Halbgeschoss für Kinder und Jugendliche
Die Medien, die jetzt noch in der "Young World" untergebracht sind, ziehen komplett um in das Halbgeschoss, das künftig den Angeboten für Kinder und für Jugendliche vorbehalten ist. Die "Kinderwelt", im Halbgeschoss hinten links in der bunt bemalten Ecke, soll um neue Möbel erweitert werden, die auch mal einen längeren Aufenthalt erlauben und den Kindern und ihren Eltern einen angemessenen Rahmen zum Lesen und Verweilen bieten. Gleichzeitig soll dort ein Platz für Kinderveranstaltungen entstehen, die das Lesen fördern. Rehders Wunsch wären auch noch neue Bücherregale im Halbgeschoss. Denn die heute genutzten Regale sind für junge Kinder einfach viel zu hoch. "Kein Kind kommt an die oberste Bücherreihe heran."
Im Halbgeschoss wird auch an die Jugendlichen gedacht. Sie sollen auf der rechten Seite einen gemütlichen und ansprechenden Bereich bekommen, in dem sie sich treffen, lesen, schreiben, Hausaufgaben machen und zurückziehen können.

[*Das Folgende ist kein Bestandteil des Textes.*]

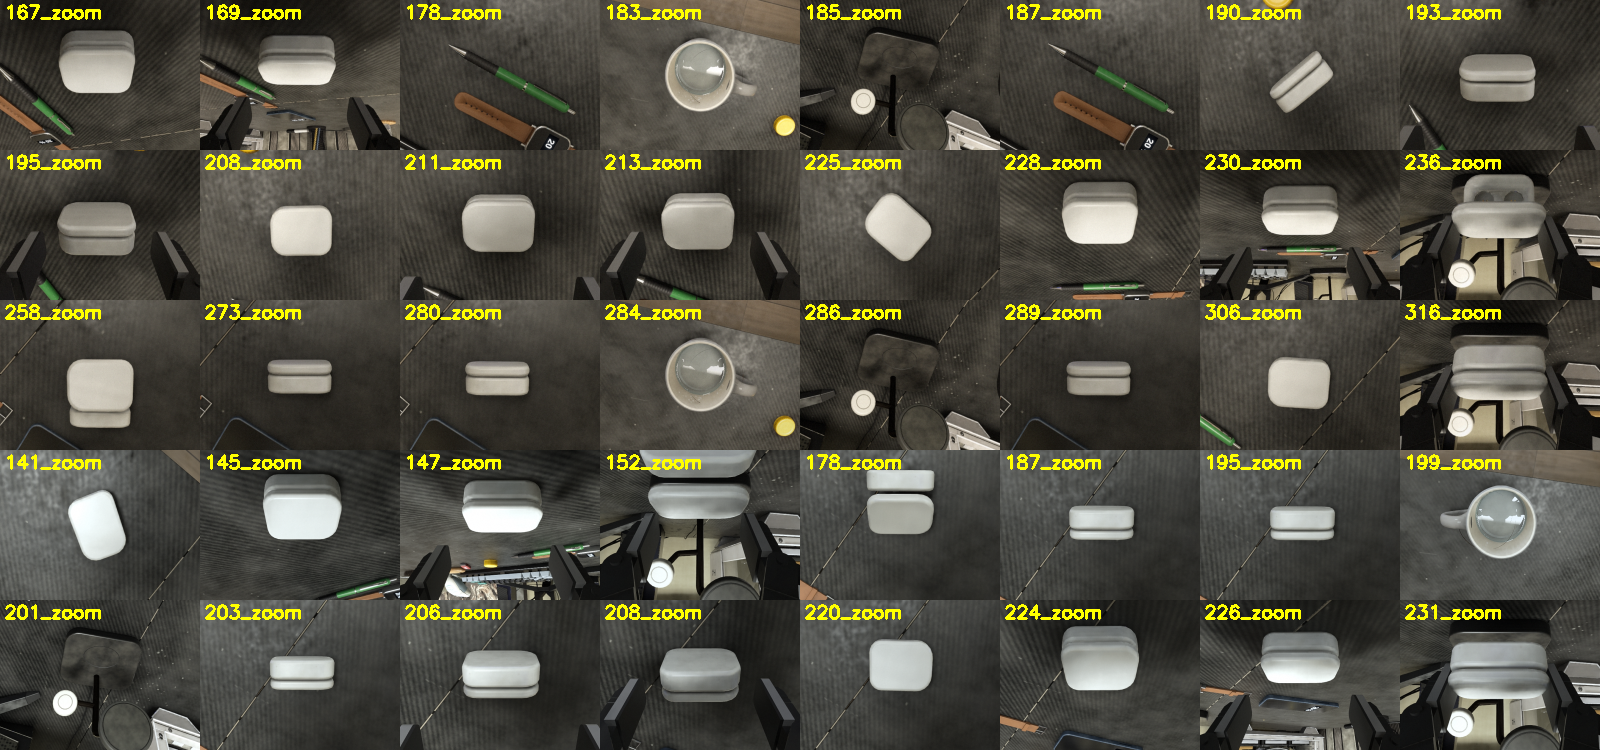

Für die Erwachsenen steht künftig dann das komplette Obergeschoss zur Verfügung. Die wachsende Nachfrage nach ruhigen Arbeitsplätzen soll abseits von der "Kinderwelt" und den Cafés entstehen. Geplant ist eine spezielle "Hör- und Leseinsel", wo man sich zurückziehen kann, um – je nach Vorliebe – Bücher oder Hörbücher zu lesen oder zu hören.
Suche nach Fördergelder und Sponsoren
Um alle innovativen Ideen der Leiterin umzusetzen, ist ein gewisser Umbau der Bibliothek nötig. So ein Umbau biete jedoch die Chance, die Bibliothek der heutigen Zeit angepasst umzugestalten und im Zuge dessen für sämtliche Altersklassen attraktiv zu machen, schreibt Julia Rehder in einer von ihr verfassten Projektskizze, die sie dem Bürgermeister Thorsten Wozniak vorgelegt hat.
Nun geht es erst einmal um die Ermittlung der Kosten und um die Suche nach möglichen Fördertöpfen beziehungsweise Sponsoren. Die Kostenschätzung bewegt sich derzeit bei etwa 70 000 Euro, teilt Bürgermeister Thorsten Wozniak auf Anfrage mit. Das Geld ist in den Entwurf des Haushaltsplans 2020 eingeplant worden.
Der Stadtrat muss entscheiden
Letztlich muss aber der Stadtrat entscheiden, ob überhaupt und – falls ja – welche Summe für das Bibliothek-Projekt eingeplant werden kann. Der Bürgermeister jedenfalls, das betont er, steht der Idee einer Angebotsveränderung und Angebotserweiterung in der Bibliothek sehr positiv gegenüber. Auch die Mitglieder des Finanzausschusses des Stadtrats, die den Haushaltsentwurf für 2020 schon vorberaten haben, hätten sich positiv geäußert, freut sich der Bürgermeister.